I’m sitting about 1,000 miles from the surface of the moon and the silence is almost over powering. The absolute darkness of the terminator is in stark contrast to the almost dazzling reflection of sunlight from the lunar dawn.
Below me sits the nectarian Crater Longomontanus.
Dark, impenetrable shadows are slowly retreating across it’s smooth floor, while its sides climb wearily into the the light.
The crater is vast and very old. Inside those walls is an area of of over 1600km2 (which would comfortably accommodate my home city of London and it’s 8 million inhabitants) has sat gazing at developments on Earth for almost 4 Billion years.

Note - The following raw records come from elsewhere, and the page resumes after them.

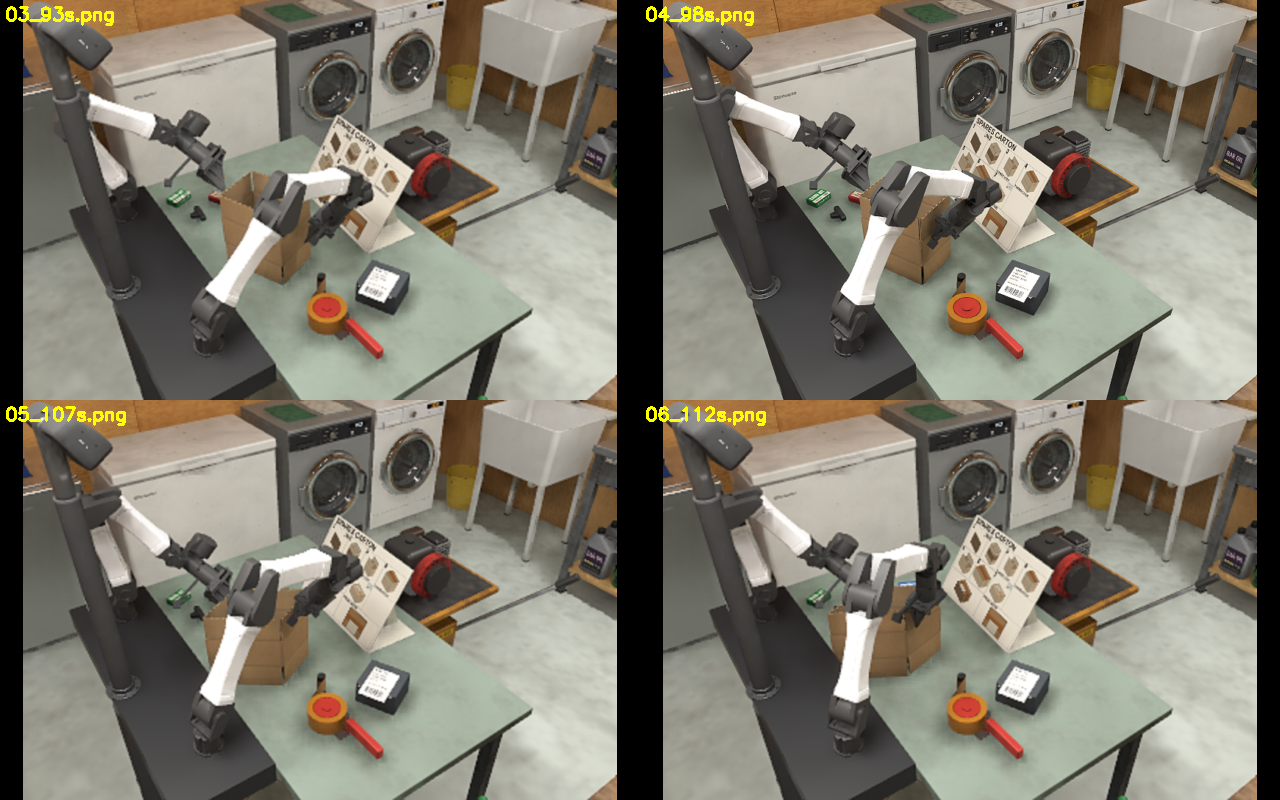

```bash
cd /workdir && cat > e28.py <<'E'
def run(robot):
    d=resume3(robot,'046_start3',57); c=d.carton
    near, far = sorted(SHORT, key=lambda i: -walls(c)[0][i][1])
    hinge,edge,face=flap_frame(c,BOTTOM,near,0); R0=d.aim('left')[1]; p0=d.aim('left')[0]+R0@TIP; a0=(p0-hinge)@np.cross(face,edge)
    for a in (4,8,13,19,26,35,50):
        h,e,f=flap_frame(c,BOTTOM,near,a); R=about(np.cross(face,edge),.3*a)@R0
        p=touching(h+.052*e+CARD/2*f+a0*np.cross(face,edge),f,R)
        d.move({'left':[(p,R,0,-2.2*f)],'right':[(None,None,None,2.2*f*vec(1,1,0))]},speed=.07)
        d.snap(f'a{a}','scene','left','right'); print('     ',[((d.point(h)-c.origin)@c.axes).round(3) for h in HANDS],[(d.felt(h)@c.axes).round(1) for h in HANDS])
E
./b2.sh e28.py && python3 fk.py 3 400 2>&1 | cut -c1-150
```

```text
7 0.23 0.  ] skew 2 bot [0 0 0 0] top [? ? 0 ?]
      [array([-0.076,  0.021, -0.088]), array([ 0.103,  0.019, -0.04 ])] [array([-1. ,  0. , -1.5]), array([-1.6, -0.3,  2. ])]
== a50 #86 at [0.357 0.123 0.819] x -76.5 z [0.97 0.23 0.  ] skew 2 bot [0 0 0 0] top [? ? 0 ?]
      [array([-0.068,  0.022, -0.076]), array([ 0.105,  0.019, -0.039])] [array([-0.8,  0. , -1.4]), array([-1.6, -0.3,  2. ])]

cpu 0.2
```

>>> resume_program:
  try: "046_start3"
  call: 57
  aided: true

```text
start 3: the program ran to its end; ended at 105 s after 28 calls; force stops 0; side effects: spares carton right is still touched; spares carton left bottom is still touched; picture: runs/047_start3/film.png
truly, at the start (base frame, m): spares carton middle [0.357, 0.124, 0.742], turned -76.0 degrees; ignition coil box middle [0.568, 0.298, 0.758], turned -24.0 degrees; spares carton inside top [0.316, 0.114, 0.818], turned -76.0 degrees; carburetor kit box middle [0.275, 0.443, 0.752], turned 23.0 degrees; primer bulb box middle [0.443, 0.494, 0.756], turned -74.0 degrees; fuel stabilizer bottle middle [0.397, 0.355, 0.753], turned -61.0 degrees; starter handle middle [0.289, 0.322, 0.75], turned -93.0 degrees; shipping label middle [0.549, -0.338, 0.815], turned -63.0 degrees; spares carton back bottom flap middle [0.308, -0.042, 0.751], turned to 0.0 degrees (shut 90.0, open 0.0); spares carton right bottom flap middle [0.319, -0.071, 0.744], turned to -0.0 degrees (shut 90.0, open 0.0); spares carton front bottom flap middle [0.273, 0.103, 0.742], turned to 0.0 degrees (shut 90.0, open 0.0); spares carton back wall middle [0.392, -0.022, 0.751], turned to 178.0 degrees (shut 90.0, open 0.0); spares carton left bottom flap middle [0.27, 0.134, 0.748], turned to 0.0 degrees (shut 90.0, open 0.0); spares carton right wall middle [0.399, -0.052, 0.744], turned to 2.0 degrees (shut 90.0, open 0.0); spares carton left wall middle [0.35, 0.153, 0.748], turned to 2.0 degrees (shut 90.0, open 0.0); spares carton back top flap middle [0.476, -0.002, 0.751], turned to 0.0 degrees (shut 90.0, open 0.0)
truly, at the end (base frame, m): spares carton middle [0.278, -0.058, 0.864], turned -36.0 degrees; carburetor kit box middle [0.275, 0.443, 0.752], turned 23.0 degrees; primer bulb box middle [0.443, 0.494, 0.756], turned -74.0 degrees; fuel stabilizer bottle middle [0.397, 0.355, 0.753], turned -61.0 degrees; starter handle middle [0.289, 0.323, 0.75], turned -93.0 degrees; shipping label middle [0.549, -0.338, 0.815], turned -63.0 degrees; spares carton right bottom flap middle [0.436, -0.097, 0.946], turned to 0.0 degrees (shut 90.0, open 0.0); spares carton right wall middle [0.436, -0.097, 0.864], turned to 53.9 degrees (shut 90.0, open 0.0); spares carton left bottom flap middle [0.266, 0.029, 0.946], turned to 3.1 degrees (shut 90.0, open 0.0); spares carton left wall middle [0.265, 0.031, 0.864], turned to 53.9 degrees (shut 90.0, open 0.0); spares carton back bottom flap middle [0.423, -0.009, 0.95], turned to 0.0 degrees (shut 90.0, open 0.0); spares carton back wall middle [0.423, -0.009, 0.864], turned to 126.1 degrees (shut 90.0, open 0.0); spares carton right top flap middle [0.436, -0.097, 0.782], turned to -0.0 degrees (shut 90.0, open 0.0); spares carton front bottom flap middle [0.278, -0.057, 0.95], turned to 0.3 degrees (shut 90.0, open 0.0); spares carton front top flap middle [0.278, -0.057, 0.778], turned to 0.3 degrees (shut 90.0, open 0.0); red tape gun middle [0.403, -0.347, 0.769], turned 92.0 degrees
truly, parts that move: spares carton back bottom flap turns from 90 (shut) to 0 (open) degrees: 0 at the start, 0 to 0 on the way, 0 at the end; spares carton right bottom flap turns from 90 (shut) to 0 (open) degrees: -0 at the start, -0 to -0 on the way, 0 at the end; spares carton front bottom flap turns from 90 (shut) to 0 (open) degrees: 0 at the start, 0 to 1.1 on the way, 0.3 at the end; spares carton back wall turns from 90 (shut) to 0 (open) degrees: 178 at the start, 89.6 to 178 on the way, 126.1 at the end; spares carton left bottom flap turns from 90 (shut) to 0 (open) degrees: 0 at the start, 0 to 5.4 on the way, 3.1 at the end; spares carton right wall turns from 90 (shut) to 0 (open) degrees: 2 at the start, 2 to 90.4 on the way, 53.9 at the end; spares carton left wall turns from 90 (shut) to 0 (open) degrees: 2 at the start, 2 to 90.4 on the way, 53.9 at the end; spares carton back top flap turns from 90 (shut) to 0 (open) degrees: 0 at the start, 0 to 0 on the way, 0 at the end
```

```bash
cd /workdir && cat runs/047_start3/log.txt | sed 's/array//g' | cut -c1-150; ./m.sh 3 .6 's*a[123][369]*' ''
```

This impact witnessed the opening chapter of life on Earth, when simple cells were beginning to scrape together a meagre living on an Earth that would have been utterly hostile to humans; this crater has seen the rise and fall of every epoch of life on Earth. It has watched continents form and reform and would have witnessed the immense fiery impact of Chicxulub 65 million years ago, that probably gave mammals a leg up in an environment dominated by the dinosaurs. It had seen the Sun rise over its rim amongst the Southern Lunar Highlands tens of billions of times before Earth’s darkness was broken by the artificial glow of civilisation. This crater was ancient before the ape that built the telescope had even breathed its first.
And here its sits, unmoved, scared by smaller impacts and flooded during the creation of the Lunar Mare; an event that gave Longomontanus it’s smooth floor .
Silently passing through another dawn.